Another student created a building-like design, Workshop Drawing 3. It looked like a palace. In form and colour, this drawing inspired Palace Design, another ceramic sculpture. I wanted to create a palace that was hanging: a hovering palace. I carved the student’s design into sections of ceramic, cut from a larger slab. Quite a long time elapsed after this stage of the process, and the ceramics’ firing, to actually finishing the work; I was really interested in combining ceramics with textiles. In the studio I often use fishing nets, sewing silk textiles onto them, and thought that these combined structures could complete the hanging effect of Palace Design. The silk would wrap around the fishing net, which supported the suspended ceramic. I wanted the whole structure to hang by itself, without additional fixings. Small shells were added at points to the fishing net – I wanted it to look as if it had been found, as if the whole thing had been found.
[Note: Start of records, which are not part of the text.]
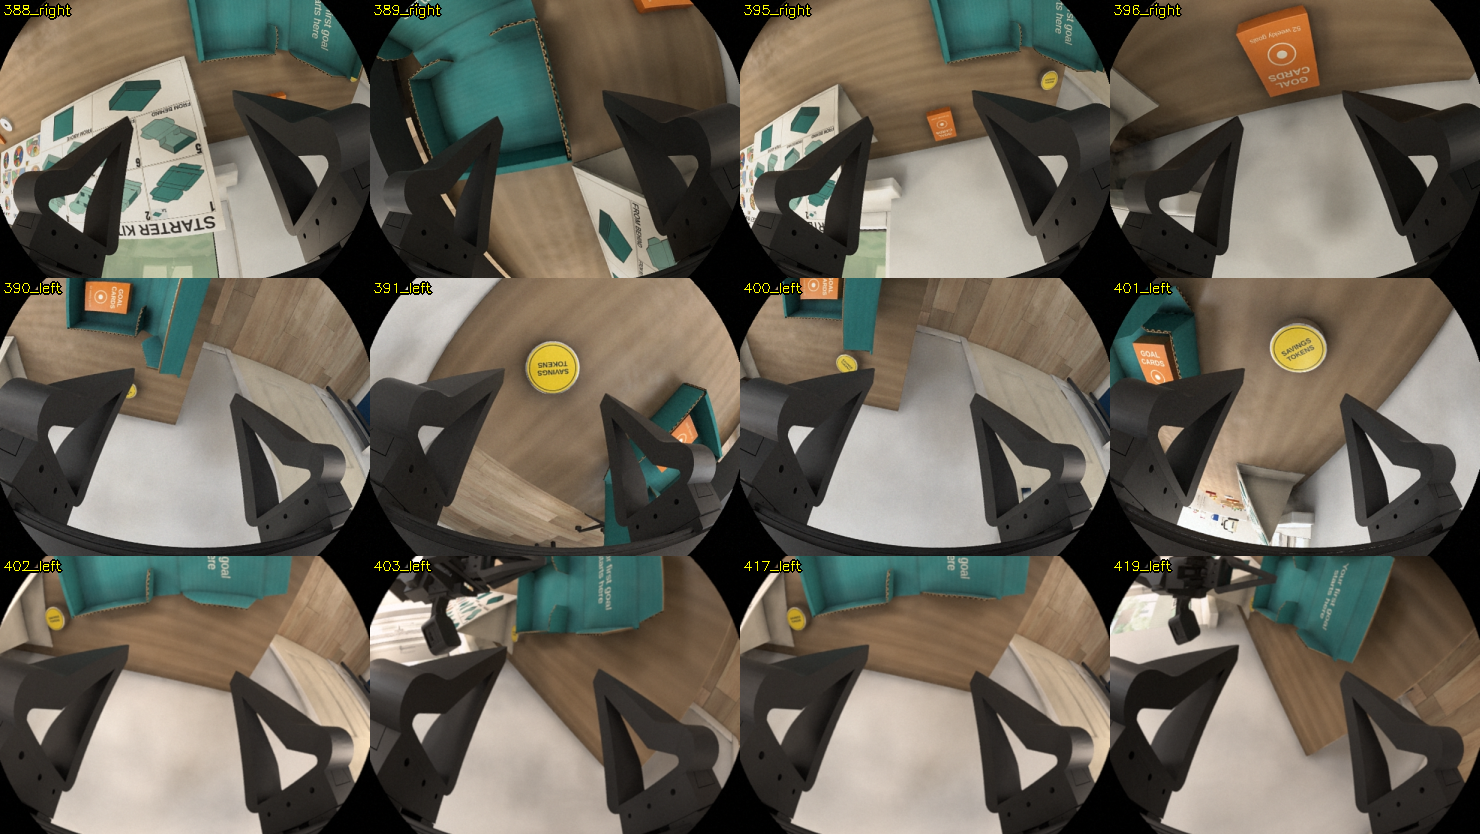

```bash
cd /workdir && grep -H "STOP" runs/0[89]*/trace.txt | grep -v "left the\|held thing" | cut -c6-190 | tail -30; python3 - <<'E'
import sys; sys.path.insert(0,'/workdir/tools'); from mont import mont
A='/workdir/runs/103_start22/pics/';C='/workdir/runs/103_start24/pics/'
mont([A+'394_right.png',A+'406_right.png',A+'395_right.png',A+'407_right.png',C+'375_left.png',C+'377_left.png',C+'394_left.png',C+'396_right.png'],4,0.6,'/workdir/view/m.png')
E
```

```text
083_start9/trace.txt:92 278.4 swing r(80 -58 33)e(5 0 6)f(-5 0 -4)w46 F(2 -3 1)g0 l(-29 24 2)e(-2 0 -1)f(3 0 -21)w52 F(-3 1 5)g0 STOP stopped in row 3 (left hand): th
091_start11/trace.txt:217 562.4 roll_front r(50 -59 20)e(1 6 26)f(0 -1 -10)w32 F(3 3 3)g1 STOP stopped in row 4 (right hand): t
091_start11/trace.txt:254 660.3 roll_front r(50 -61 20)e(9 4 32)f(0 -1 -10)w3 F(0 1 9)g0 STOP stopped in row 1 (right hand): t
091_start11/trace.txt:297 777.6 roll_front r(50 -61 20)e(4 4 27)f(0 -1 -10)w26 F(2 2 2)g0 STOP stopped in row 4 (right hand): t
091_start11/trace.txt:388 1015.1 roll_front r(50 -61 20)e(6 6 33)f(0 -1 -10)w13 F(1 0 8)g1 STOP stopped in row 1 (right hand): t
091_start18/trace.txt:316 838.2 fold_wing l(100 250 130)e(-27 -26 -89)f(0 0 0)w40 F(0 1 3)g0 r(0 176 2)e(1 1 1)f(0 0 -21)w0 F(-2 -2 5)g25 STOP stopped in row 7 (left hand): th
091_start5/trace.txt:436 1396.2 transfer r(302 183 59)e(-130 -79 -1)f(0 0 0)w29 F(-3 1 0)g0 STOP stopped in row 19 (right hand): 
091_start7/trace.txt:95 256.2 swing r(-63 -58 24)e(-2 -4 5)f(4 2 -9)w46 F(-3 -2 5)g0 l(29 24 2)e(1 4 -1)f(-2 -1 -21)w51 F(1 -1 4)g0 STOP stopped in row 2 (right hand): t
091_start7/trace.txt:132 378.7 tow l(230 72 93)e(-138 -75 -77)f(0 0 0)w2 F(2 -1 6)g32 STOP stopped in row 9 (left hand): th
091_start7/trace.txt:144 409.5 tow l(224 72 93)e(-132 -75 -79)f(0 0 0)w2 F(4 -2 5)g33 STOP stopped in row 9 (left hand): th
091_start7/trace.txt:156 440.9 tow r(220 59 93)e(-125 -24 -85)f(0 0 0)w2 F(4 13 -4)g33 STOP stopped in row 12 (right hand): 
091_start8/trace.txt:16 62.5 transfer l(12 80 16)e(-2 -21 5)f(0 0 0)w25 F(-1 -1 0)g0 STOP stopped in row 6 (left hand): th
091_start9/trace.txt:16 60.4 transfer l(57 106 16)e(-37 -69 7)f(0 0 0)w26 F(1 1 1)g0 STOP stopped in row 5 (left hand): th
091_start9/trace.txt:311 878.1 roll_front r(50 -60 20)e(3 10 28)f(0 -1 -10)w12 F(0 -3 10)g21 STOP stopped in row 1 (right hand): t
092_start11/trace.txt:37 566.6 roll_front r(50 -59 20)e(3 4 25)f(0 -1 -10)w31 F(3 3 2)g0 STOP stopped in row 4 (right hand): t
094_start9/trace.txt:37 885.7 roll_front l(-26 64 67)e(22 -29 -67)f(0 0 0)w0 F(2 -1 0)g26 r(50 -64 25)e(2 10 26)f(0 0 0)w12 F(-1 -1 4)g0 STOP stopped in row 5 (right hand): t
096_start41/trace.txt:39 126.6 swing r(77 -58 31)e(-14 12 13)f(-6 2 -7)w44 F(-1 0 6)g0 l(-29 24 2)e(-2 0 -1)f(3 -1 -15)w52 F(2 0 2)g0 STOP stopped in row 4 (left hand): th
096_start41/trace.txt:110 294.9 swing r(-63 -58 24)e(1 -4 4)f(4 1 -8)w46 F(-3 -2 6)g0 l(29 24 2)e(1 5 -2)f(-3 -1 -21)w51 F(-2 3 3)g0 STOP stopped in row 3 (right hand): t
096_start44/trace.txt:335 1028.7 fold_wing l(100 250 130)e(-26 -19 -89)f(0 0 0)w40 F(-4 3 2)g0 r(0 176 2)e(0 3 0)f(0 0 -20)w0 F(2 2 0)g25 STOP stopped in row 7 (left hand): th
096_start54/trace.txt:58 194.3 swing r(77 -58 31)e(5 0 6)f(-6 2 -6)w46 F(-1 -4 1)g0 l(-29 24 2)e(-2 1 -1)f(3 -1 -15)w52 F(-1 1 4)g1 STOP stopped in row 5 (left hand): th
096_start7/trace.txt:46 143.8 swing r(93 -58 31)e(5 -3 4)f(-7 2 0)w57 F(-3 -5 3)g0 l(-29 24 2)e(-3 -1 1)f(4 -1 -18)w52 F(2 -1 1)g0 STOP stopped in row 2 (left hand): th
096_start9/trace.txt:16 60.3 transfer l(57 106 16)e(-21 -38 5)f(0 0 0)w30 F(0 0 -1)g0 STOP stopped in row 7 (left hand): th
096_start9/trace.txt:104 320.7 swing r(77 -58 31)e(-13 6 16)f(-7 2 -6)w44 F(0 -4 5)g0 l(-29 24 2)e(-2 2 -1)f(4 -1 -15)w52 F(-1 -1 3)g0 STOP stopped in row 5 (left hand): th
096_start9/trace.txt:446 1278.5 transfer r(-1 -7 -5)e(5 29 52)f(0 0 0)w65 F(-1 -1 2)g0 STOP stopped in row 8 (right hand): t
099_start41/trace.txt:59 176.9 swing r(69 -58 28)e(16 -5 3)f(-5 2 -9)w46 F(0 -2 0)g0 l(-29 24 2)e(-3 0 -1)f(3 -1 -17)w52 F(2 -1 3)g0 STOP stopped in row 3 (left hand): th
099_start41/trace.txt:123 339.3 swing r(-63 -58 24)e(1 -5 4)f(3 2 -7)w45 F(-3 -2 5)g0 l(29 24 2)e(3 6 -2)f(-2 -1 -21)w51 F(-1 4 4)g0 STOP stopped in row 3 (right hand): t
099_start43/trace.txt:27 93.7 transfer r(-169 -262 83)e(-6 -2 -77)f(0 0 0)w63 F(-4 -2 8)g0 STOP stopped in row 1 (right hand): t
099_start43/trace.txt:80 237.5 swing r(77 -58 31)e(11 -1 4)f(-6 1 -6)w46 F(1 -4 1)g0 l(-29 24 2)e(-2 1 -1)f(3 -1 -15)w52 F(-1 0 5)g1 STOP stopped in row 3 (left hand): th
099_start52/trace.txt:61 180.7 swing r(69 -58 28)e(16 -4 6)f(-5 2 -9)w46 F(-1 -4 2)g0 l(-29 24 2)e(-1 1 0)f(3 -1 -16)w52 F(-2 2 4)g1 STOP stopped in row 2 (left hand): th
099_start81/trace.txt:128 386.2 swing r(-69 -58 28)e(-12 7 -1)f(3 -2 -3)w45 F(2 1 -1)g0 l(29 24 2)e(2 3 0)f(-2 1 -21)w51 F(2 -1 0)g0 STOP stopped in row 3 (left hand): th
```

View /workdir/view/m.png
It’s a bit like encountering objects that have been in the sea for a long time; on their surfaces you find barnacles, lichen. I wanted to create that feeling, that this sculpture was a found thing, pulled out of the sea.

 

 

Another series of workshops I organised took place at The Lightbox. They were 3D workshops, aimed at families. I collect quite a lot of packaging for my work; rather than buying new materials, I like to use things that are around us. During the lockdown I collected lots of egg boxes, with a view to one day making an egg box temple. It’s not been raised yet, but I thought the families might help me. The brief was, they could make their own complete palace, or an object that might be found inside such a palace, all from repurposed egg boxes. My own samples, Palace Sample, Rose Sample, and Spoon Sample, were made this way. The attendees made some really interesting things, particularly Workshop Sculpture’s 1 & 2.

 

 

These sculptures, as well as the childrens’ drawings, are in the exhibition, which I felt was really important. We have created it together, and their work forms a key part.